Dei uma leve batida e logo ela abriu, mostrando o loiro mais gato que eu já tive o prazer de conhecer. Desculpe Luck, mas Jonathan era bem mais gato. O loiro estava com o rosto inchado e com os cabelos arrepiados. Usava uma camiseta branca e uma cueca boxer verde. E que saudades de admirar aquela mala. Ok, eu estou parecendo tão pervertido quanto ele, mas acreditem se vocês vissem um pacote tão bem recheado como o de Jonathan vocês babariam. (Não babariam não, é só meu!). Senti meu braço ser puxado e depois minhas costas baterem forte contra a porta. Jonathan sorria agressivo e sexy.

—Perdeu alguma coisa, garoto? –Não tinha como não rir. –Tá rindo de quê, viadinho?

—Eu não perdi nada não, senhor heterossexualidade.

—Ah não? –Perguntou irônico. –Então porque você estava olhando para o senhor Maserati aqui embaixo?

—Quem disse que eu estava olhando para ele? Afinal, mau da para ver? É tão pequeno!

—Pequeno vai ficar você depois de tantos socos que eu vou dar na sua cabeça!
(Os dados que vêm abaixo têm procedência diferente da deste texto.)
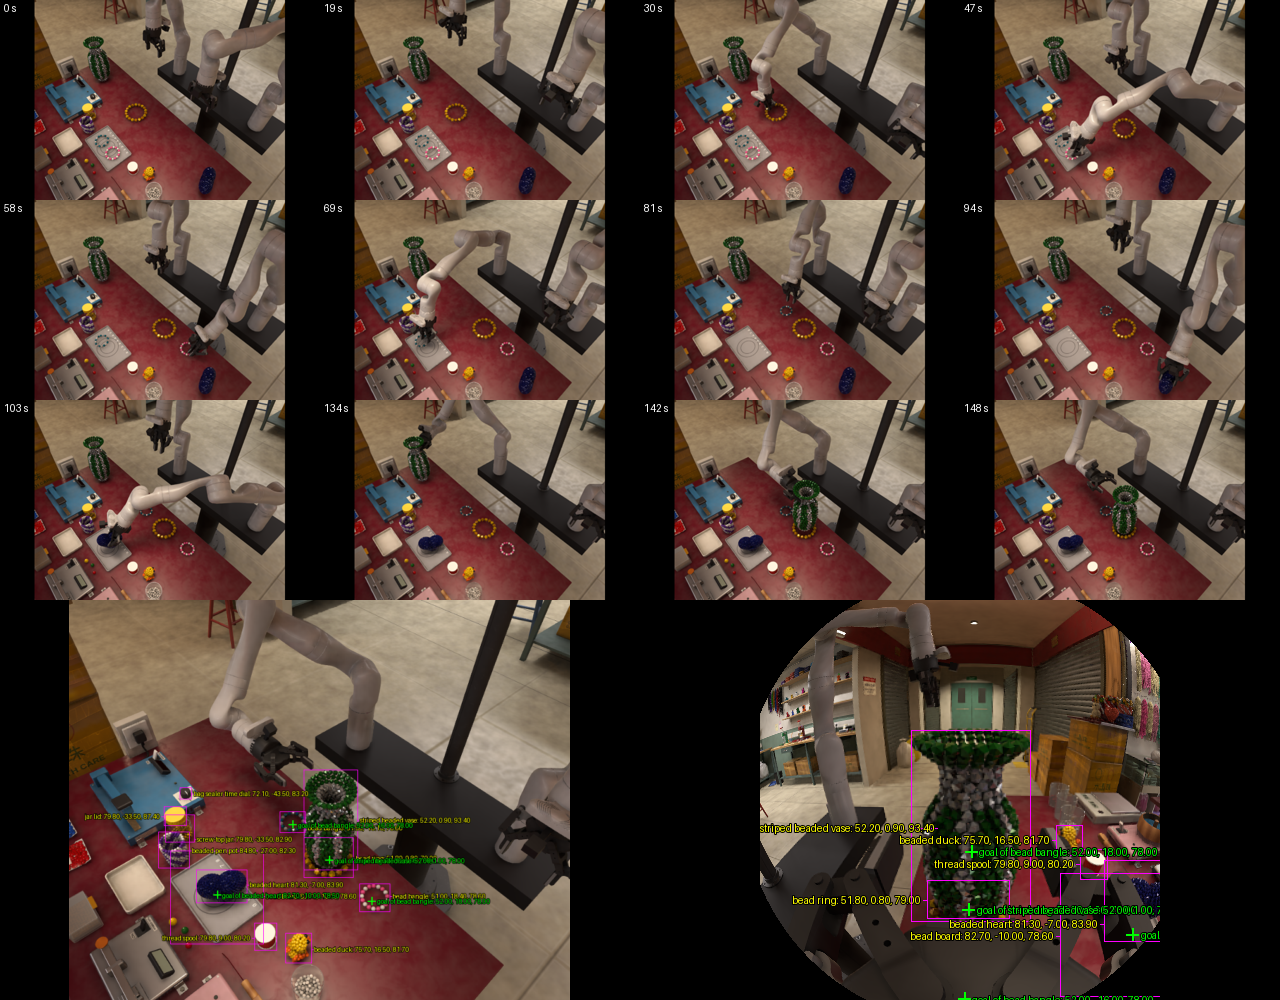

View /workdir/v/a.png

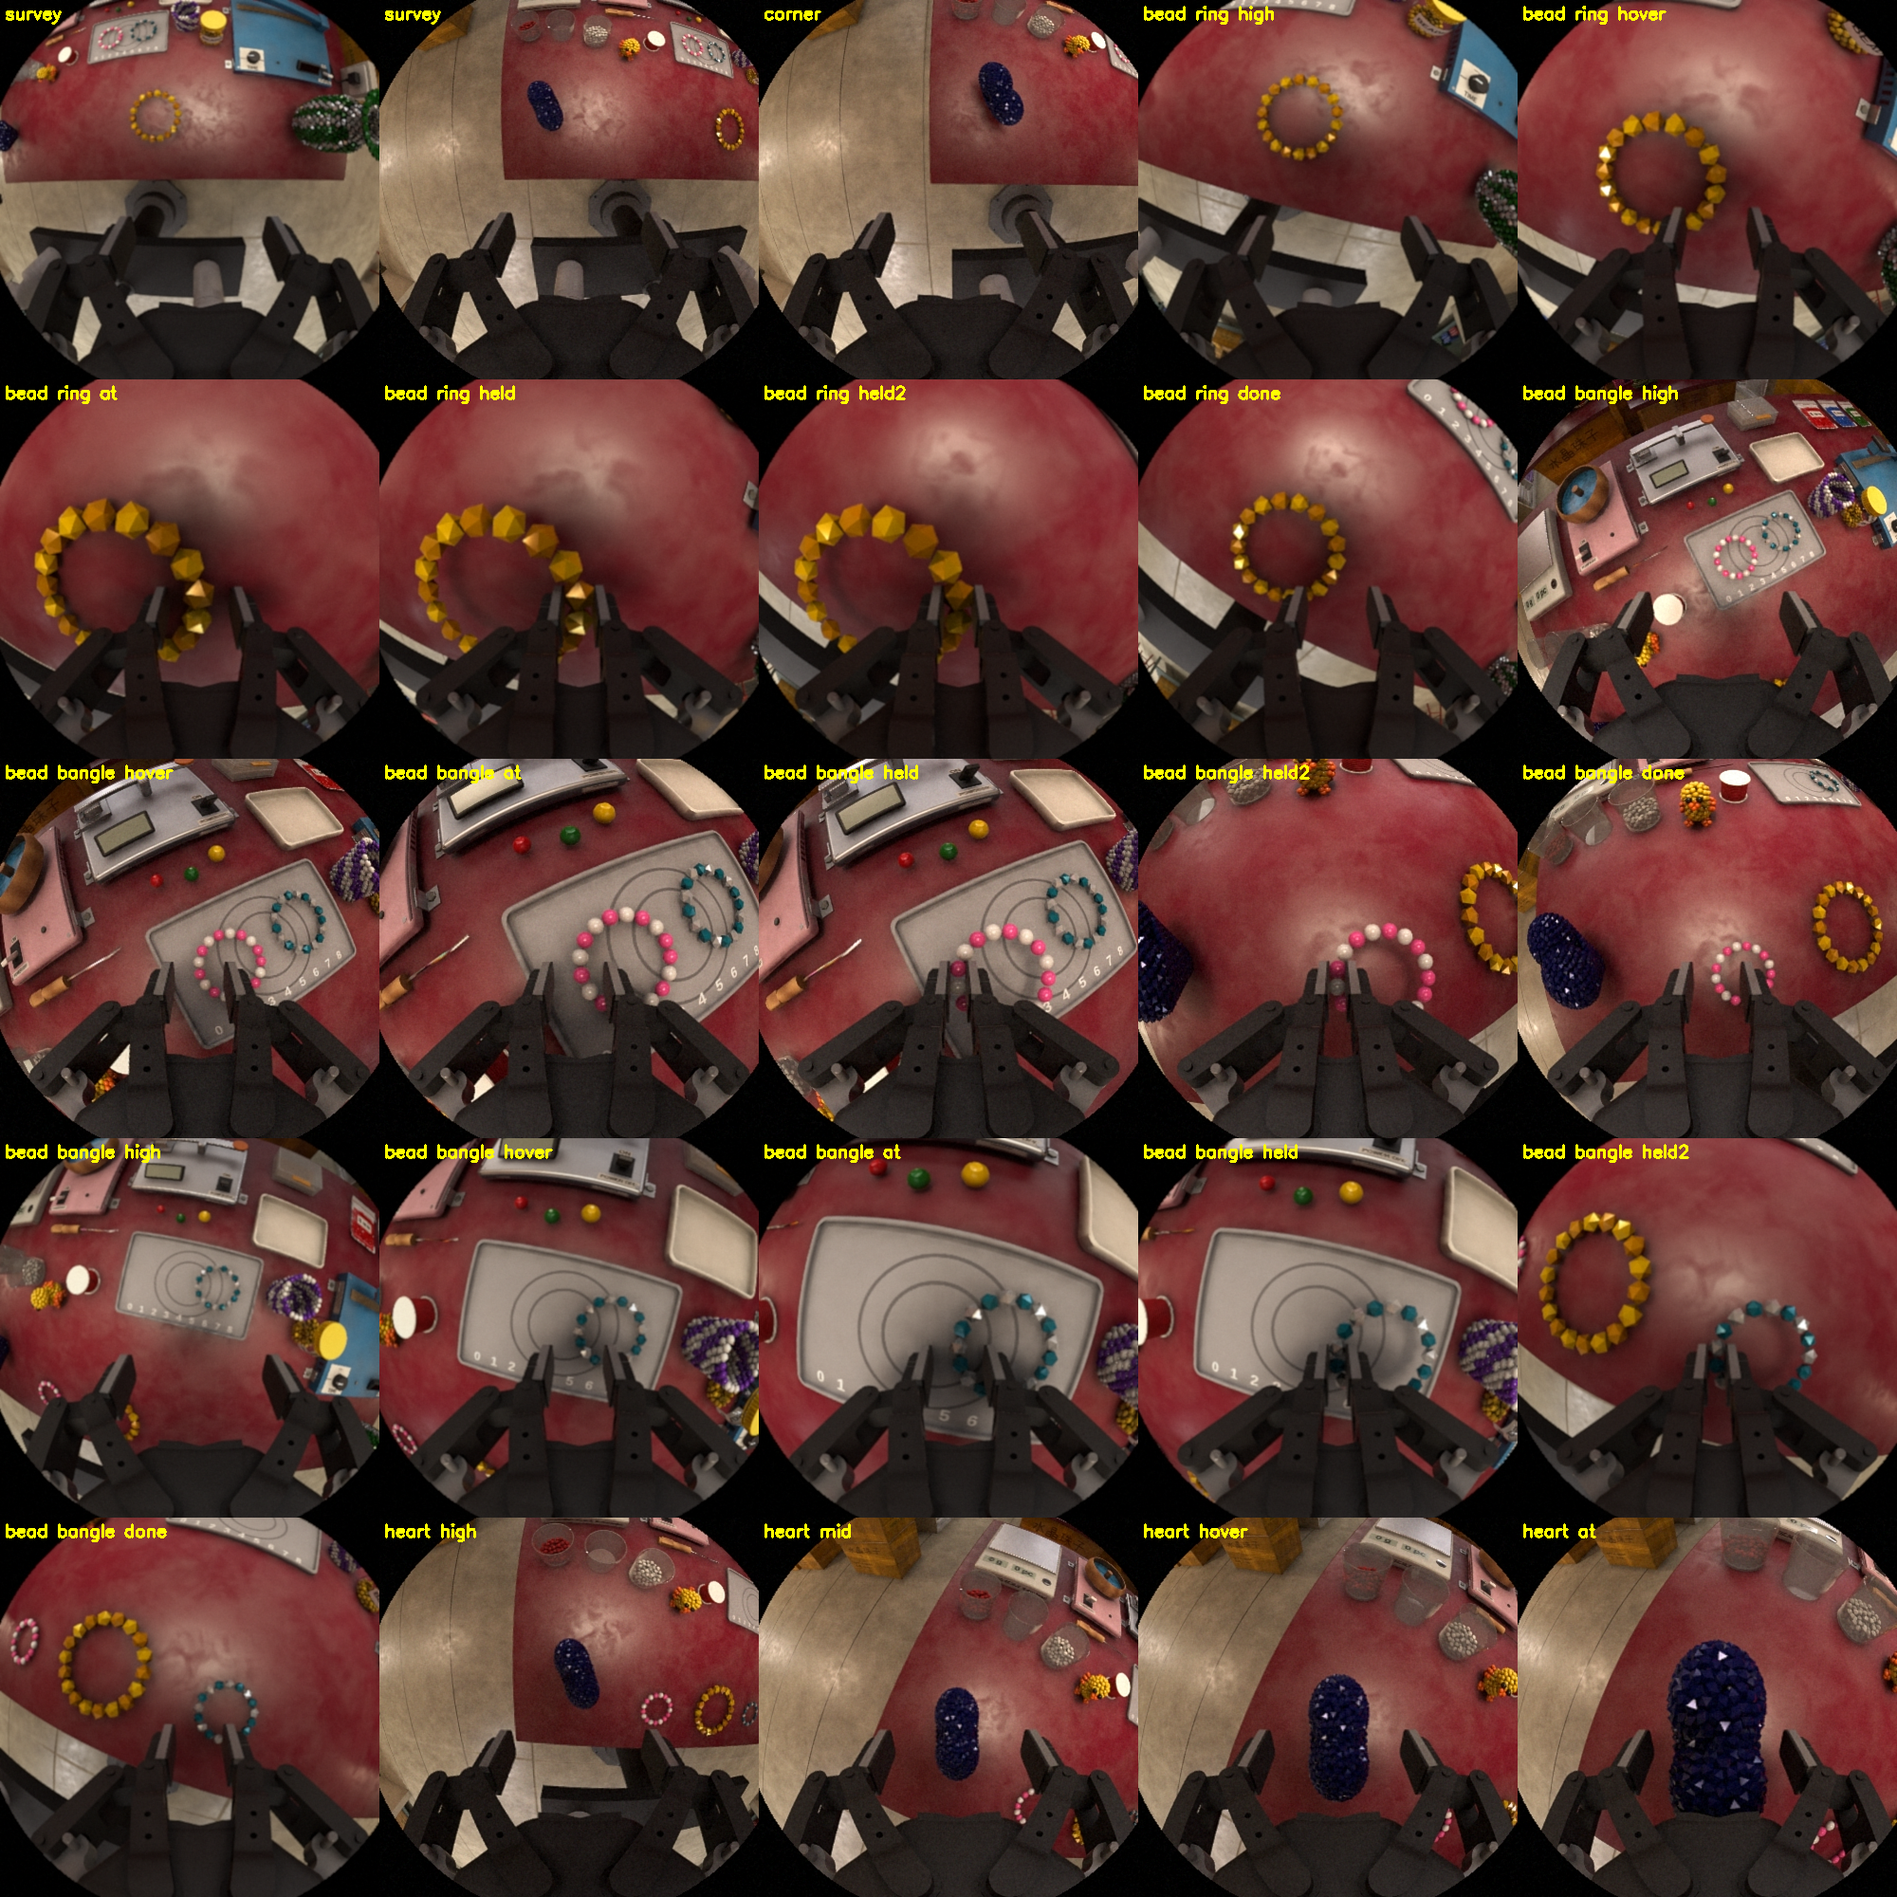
Ri, mais uma vez. Agarrei o cós da cueca e fui puxando o loiro por ali. Como eu estava puxando dava para ver, seu membro estava semi-ereto, descansando no lado direito, os pelos loiros lisos e pouquinhos estavam em cima. Bati contra a porta do banheiro e o loiro agarrou minhas coxas nuas apertando a carne, as unhas curtas arranhavam ali.

—Você é sempre tão obediente. Sabia que iria vir apenas de cueca.

—E você sempre despreocupado, sabia que seu pai e minha mãe dormem no quarto ao lado?

—Quem liga?

—Eu!

Ele baixou a guarda e eu entrei depressa no banheiro. Trancando a porta e ouvindo as batidas dele. Batidas fortes.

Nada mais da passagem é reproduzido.